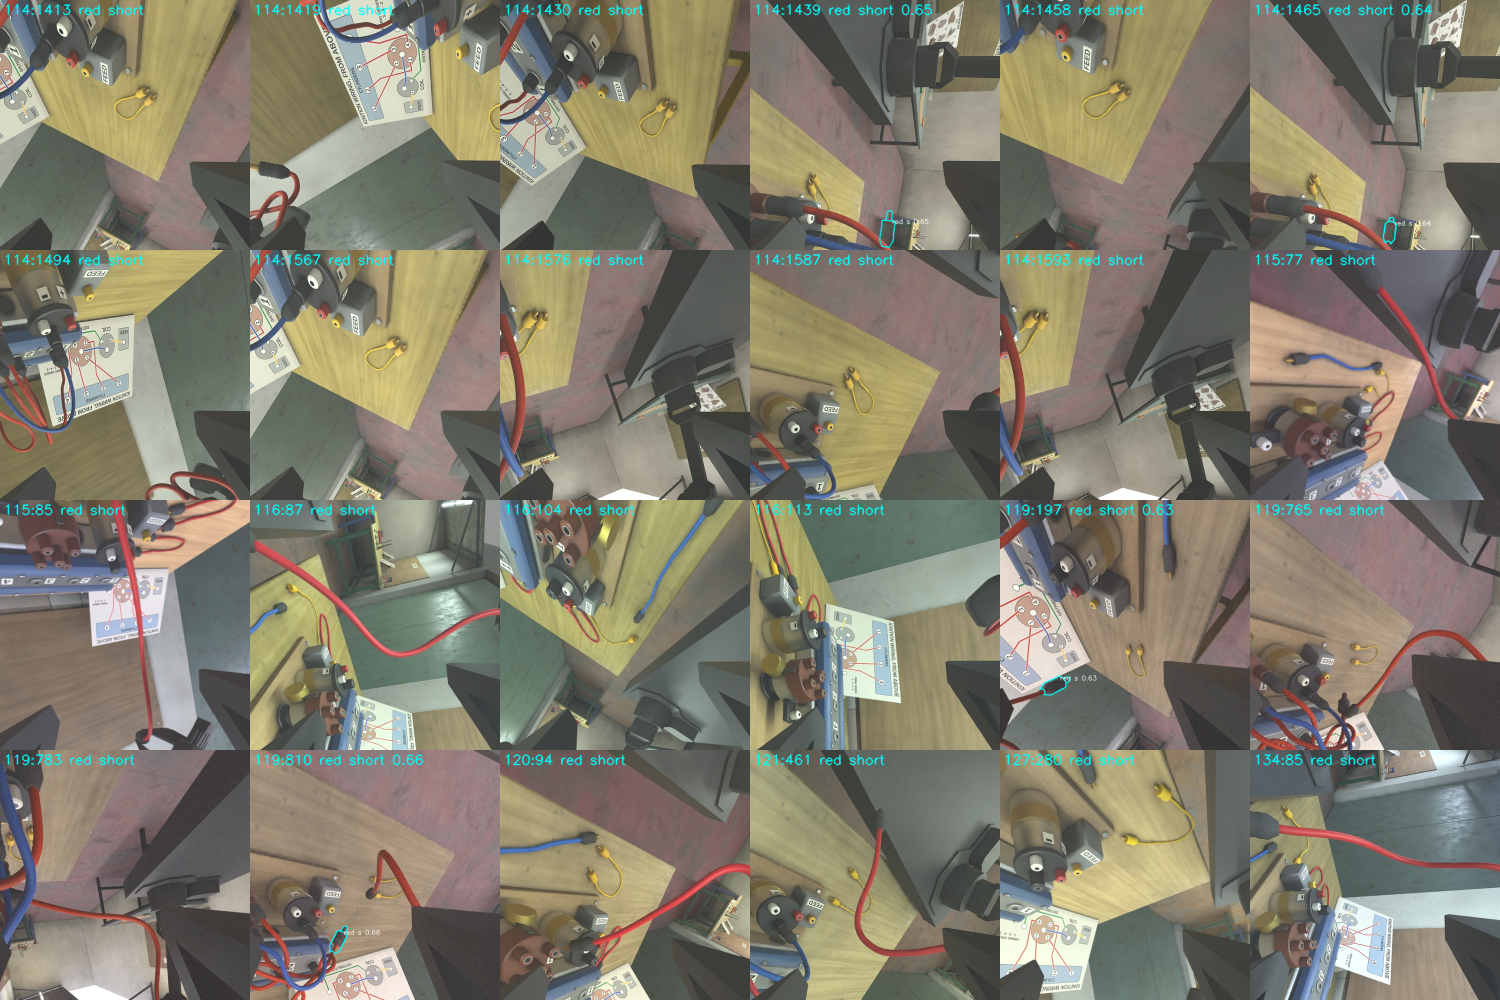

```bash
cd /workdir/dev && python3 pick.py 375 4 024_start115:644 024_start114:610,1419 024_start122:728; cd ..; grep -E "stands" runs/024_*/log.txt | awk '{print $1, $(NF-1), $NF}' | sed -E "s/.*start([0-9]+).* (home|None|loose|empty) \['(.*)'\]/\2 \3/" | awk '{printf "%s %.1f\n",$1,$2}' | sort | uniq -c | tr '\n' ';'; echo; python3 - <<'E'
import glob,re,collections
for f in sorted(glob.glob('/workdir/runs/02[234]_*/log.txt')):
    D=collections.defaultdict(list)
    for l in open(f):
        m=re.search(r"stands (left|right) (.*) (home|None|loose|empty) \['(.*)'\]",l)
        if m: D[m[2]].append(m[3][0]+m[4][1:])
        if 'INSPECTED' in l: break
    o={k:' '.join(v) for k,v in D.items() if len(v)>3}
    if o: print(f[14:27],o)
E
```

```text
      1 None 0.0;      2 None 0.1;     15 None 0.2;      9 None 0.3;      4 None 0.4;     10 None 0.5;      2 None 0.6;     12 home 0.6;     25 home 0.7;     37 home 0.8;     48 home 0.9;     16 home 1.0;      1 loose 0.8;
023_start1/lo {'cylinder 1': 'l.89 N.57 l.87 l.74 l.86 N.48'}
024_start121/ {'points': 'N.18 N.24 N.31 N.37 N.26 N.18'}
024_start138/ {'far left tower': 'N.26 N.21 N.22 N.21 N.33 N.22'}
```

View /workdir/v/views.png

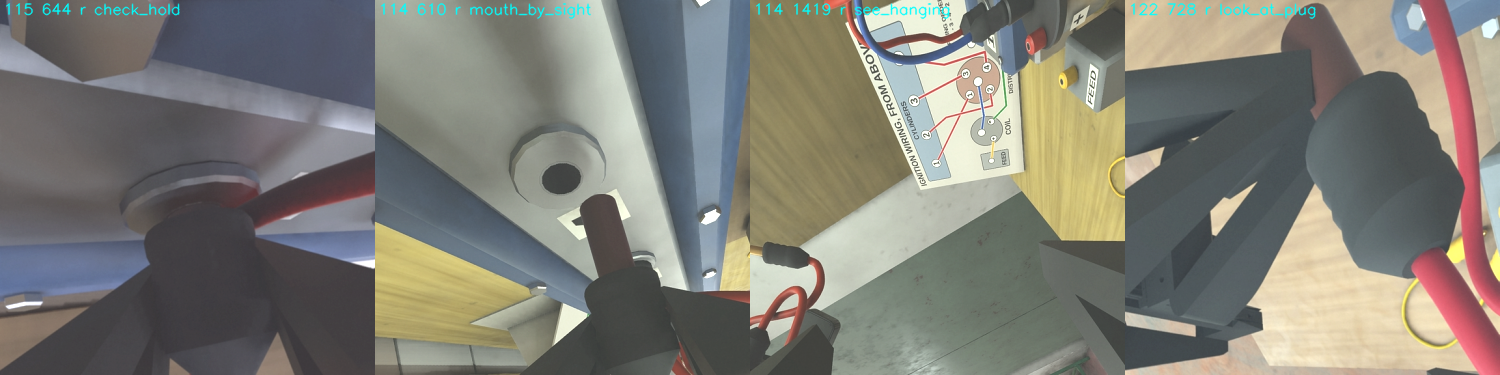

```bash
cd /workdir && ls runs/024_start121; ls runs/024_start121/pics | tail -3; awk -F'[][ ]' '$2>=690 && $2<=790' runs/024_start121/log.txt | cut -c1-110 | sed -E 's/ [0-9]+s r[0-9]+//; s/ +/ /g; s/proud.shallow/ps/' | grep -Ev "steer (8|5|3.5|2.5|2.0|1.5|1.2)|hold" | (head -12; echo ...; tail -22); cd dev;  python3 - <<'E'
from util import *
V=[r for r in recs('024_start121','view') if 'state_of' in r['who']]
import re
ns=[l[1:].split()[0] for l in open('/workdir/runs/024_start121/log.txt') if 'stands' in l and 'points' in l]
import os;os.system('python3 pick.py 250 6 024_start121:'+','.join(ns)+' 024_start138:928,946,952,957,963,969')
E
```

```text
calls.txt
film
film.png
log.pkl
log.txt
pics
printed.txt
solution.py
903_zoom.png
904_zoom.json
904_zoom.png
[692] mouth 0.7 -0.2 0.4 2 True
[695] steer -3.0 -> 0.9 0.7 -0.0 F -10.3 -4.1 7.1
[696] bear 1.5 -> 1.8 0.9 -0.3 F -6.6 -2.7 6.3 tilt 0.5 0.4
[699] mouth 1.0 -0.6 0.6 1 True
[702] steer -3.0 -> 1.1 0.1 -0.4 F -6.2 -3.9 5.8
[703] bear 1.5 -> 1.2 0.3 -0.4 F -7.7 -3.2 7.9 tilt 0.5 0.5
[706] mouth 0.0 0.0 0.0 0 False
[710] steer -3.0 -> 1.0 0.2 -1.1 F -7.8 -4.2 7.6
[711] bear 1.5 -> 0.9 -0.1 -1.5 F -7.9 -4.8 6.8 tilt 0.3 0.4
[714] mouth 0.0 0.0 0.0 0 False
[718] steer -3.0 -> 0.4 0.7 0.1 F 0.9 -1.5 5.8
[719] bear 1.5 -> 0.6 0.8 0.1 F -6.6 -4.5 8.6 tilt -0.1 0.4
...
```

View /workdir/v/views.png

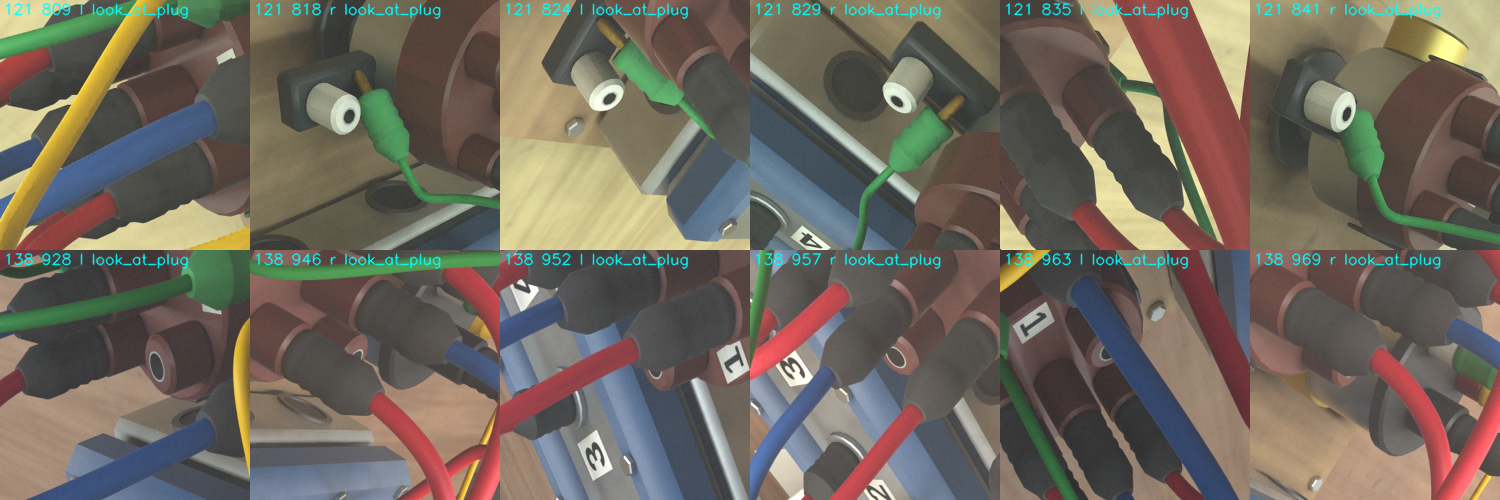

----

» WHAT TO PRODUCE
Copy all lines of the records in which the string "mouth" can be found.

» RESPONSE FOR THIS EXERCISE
[692] mouth 0.7 -0.2 0.4 2 True
[699] mouth 1.0 -0.6 0.6 1 True
[706] mouth 0.0 0.0 0.0 0 False
[714] mouth 0.0 0.0 0.0 0 False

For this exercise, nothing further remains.